Эти книги, общим числом около 11 тысяч, были переданы в Государственную библиотеку им. В.И. Ленина и растворились в ее фондах. Около 500 томов были переданы в ближайшую школу и на агитпункт.

- А я все их читал! - гордо заявил Коба. - И еще все новые художественные произведения всех более-менее известных авторов, особенно тех, которые претендовали на какую-либо премию! А вот ты, Ельцин! Ты же читать начал только после отставки! Звонил ли хоть раз какому-либо писателю или поэту по телефону? Приглашал к себе на обед? Устраивал посиделки с литераторами? Помог хоть кому-то из них? В Россию Солженицин из Америки вернулся – как ты его встретил?

- Я ему орден предложил!

- Который он не принял! А ты его из памяти выбросил – своей! И попытался лишить народной памяти! Не давал ему возможности выступать на телевидении, обрек на одиночество! Вообще-то правильно сделал! - неожиданно выпалил тиран. - Рот ему заткнул – это умно. Хотя лучше было бы расстрелять...

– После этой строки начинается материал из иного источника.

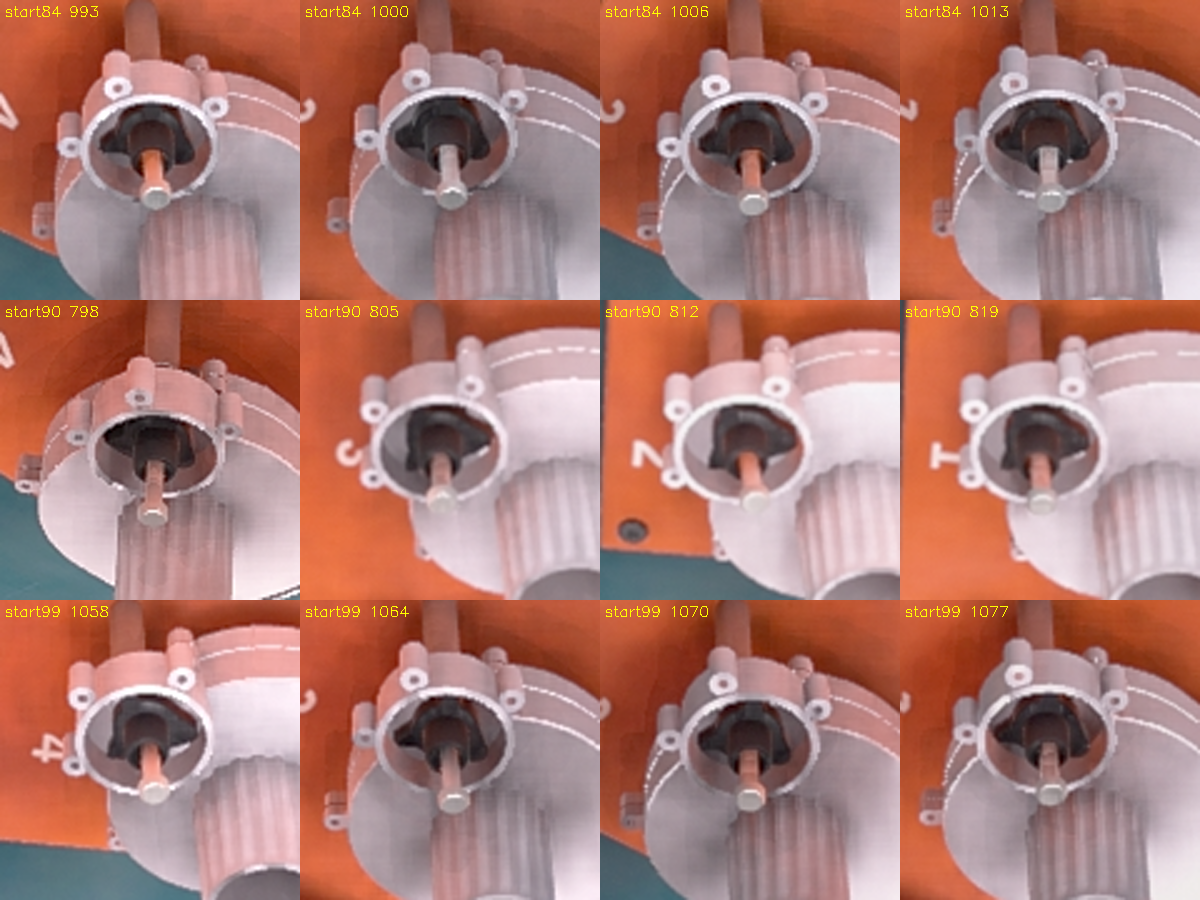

- Гнилая политика оставлять в живых творческих людей — врагов народа особенно процветала при Брежневе, - наябедничал Молотов.

- Да, ведь именно при нем диссидент Синявский впервые был отправлен за границу - во Францию, - проявил неожиданные познания в новейшей российской истории Коба.

- «Вот это уж зря отпустили. Евреев еще можно выпустить, черт с ними, не хотят, а русского выпускать – это, по-моему, слабость. У тех есть своя родина – пожалуйста», - начал сокрушаться Вячеслав Михайлович.

- Какая родина? Израиль – буржуазное государство!

- «Пускай, наплевать на них. Они сами буржуазные, если они с нами не мирятся. Но назад не принимать – что у нас страна, гостиница что ли?.. Вот пришлось Троцкого отпустить, а он антисоветчину там разводил. Я считаю, что все-таки правильно, что отпустили. Он бы больше будировал...»

- В 1928-29-м можно было убить его? - влез в беседу тирана с его подручным Ницше.

- «Нельзя. Еще было бы пятно. И так с противниками... Все надежды на какие-то технические средства, а политика на втором плане. А политика – она решает. Да и сейчас убить Солженицына было бы нетрудно. Я считаю, что посадить было бы лучше».

- Так он фактически в ссылке был! - стал оправдываться Ельцин – и осекся: понял, что сболтнул...

- Не понимаю, чего литераторы, пережившие мое правление, меня не любят? - закокетничал Сталин. - Я о них заботился куда больше, чем все остальные правители СССР вместе взятые!

- Потому и не любят, что еле выжили! - пояснил Ницше.

- Однако большинство советских граждан меня боготворили! - торжествующе объявил Коба. Да и сейчас моих поклонников не так мало!

- Странности русского менталитета, - объяснил философ.

- Вы правы, господин Ницше! - вперед вышла душа гениального барда Булата Окуджавы. - Позвольте, я охарактеризую эти особенности...

«Давайте придумаем деспота,

Чтоб в душах царил он один

От возраста самого детского

И до благородных седин.

Усы ему вырастим пышные,

Тигриные вставим глаза,

Оденем в сапожки неслышные

И проголосуем все – за!

Давайте придумаем деспота,

Придумаем, как захотим.

Потом будет спрашивать не с кого,

Коль вместе его сотворим.

И пусть он над нами куражится

И пальцем грозится из тьмы,

Пока наконец не окажется,

Что сами им созданы мы!»

Великое стихотворение потрясло всех...

- «Эта штука будет посильнее «Фауста» Гете» - процитировал своего приемника Ленин.

- Чертовски правдивое стихотворение! - затряс козлиной бородой Люцифер. - Ты, Сталин, ухитрился наплодить в СССР себе подобных, а непохожих истреблял. Вот твои духовные детки тебя до сих пор и чтят! Желают возвращения расстрелов, лагерей, ночных «черных воронов», доносов, допросов – только чтоб «в стране был порядок!»

- Самый идеальный порядок царит на кладбищах, - сделал философский вывод Ницше.